Бранить еду он начал, как только ее принесли, чем испортил мне весь аппетит.
— Вам бы надо разочек пообедать у нас дома. — Он усмехнулся. — Тут, знаете ли, вышла забавная история. Мы с женой как-то превосходно поужинали «У Мишеля». Я захотел познакомиться с шеф-поваром, и когда тот подошел к нашему столику, спросил, сколько он зарабатывает. Повар был китаец. Как выяснилось, платили ему не слишком много. Я сказал, что дам вдвое больше, если он перейдет работать в мой дом. Малый учился стряпать у одного первоклассного сайгонского кулинара. Теперь он принадлежит мне.

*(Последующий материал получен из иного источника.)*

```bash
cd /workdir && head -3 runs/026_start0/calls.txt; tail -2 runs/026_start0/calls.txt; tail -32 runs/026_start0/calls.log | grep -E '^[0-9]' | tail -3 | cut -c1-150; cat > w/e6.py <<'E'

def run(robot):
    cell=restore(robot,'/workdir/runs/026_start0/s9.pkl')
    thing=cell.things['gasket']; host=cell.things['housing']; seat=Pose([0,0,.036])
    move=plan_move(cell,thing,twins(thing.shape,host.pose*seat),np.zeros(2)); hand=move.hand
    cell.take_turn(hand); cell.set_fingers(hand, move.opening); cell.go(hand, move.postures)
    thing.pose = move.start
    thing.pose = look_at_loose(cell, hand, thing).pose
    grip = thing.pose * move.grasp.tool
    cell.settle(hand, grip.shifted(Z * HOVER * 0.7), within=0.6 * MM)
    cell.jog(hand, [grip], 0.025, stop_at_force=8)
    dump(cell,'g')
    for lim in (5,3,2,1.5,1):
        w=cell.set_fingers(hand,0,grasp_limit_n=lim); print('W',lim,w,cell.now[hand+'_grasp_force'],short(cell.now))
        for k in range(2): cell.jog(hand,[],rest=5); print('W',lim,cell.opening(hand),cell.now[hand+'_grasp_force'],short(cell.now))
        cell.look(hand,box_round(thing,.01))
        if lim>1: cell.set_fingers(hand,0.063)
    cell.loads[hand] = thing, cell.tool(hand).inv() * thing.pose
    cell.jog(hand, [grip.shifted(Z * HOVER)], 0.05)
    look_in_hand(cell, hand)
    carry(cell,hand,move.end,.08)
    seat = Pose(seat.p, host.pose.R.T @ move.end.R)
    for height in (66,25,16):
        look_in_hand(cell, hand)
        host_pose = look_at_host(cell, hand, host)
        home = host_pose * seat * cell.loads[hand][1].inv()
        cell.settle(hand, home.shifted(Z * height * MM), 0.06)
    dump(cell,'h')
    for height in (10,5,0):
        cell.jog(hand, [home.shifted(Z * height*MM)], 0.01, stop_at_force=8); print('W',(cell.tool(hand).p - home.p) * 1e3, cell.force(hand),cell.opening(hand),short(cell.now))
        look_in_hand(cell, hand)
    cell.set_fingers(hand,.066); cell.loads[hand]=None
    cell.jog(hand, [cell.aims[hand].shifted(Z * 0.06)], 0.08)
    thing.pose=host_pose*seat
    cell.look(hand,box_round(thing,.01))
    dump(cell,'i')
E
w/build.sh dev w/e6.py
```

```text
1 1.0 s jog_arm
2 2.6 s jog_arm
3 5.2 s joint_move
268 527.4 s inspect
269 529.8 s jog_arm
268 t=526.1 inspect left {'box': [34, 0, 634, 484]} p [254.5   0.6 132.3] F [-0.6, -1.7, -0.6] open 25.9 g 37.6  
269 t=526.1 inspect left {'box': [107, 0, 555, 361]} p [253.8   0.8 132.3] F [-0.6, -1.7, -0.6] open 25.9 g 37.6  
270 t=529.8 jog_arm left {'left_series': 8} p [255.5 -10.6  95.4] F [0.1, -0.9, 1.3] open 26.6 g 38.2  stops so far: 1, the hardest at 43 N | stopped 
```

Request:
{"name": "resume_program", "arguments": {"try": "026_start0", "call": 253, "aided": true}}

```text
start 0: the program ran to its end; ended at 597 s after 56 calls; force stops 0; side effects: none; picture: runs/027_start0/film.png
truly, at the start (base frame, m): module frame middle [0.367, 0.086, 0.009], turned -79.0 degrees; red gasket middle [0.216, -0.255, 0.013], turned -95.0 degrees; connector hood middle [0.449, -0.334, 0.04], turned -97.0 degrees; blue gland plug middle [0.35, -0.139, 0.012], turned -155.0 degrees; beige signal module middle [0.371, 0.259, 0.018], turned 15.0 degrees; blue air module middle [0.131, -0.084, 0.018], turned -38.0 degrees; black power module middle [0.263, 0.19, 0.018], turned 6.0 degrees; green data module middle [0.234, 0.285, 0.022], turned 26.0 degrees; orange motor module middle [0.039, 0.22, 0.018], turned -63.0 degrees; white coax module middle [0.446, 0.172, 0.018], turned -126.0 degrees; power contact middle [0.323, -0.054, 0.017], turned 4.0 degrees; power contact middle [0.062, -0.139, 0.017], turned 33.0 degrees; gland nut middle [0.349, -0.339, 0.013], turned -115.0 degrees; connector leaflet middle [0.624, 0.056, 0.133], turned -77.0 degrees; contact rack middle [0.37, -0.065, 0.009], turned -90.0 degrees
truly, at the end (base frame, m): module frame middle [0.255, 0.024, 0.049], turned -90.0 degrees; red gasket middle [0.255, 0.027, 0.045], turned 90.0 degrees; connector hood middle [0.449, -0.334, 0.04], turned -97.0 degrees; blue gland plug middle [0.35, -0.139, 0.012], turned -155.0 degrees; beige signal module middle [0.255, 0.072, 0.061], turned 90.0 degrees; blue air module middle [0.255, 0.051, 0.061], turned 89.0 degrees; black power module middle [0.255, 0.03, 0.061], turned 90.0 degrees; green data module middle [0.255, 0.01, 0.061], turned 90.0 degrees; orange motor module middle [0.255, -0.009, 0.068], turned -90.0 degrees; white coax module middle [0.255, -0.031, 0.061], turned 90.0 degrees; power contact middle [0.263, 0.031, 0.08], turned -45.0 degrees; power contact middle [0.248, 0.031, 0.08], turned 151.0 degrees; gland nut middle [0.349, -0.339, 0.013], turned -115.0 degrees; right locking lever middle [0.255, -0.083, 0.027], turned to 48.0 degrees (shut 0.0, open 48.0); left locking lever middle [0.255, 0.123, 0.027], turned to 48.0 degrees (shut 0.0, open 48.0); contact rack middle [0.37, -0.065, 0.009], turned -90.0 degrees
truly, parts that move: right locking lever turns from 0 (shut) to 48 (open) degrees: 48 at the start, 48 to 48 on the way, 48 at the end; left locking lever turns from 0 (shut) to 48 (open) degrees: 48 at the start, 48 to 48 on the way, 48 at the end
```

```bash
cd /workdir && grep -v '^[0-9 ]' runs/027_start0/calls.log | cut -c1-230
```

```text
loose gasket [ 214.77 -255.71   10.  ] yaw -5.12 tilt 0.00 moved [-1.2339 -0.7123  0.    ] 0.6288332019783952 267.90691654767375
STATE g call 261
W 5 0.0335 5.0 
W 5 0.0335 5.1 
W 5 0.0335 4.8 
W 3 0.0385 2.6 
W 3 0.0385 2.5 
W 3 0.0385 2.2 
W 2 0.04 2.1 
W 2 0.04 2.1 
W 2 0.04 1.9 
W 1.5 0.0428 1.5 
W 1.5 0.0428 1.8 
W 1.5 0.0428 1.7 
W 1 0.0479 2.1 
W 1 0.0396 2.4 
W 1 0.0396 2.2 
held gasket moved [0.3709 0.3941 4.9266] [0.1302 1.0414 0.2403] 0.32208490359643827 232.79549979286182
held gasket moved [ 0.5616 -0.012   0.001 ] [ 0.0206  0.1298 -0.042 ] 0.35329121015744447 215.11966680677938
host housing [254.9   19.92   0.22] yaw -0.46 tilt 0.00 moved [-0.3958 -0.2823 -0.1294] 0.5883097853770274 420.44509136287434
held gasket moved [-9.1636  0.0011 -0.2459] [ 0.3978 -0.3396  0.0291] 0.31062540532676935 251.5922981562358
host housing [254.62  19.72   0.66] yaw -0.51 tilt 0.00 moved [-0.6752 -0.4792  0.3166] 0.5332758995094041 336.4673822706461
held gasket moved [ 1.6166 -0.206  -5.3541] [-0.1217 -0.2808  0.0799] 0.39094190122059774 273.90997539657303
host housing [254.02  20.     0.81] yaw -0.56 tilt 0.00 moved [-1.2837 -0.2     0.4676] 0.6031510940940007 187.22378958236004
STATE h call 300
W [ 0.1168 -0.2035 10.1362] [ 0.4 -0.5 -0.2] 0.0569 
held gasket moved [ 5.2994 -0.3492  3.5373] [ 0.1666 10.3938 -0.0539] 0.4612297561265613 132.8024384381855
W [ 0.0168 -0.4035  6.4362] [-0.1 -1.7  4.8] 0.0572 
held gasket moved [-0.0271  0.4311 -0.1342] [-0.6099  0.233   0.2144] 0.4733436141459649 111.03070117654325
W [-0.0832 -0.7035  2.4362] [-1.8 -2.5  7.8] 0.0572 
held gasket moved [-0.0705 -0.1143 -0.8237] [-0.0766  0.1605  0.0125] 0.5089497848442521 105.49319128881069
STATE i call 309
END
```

Это впечатляло: не чинясь, просто сказать человеку: «Я вас беру»…
— Деньги все решили в один миг, — продолжал Лазард. — Обычная история. У большинства жителей Сингапура заработная плата до смешного низкая. Удивительно: местные люди сами не понимают, какие они искусники. Тут вас могут накормить так, как не накормят нигде в мире.
Его Сингапур был насквозь кондиционирован и весьма приятен. Мой, потный и жаркий, был битком набит народом. В его Сингапуре был клуб «Танлинь», где собирались игроки в поло и в гольф; в моем — университетский клуб, полный нытиков. Он жил в Сингапуре высокого кулинарного искусства, я — в Сингапуре, где питались поджаренной лапшой и соевым соусом, изготовленным амой. Его переполняло блаженство, меня снедало нетерпение. Я жил в доме без телефона, ездил на автобусе, купался в реке Сингапур и покупал у велорикш гашиш. Я знал, что мой Сингапур уходит в прошлое, что мои дни здесь сочтены.
— Видите, как тут чисто, какой всюду образцовый порядок? Это редчайшая вещь, согласны?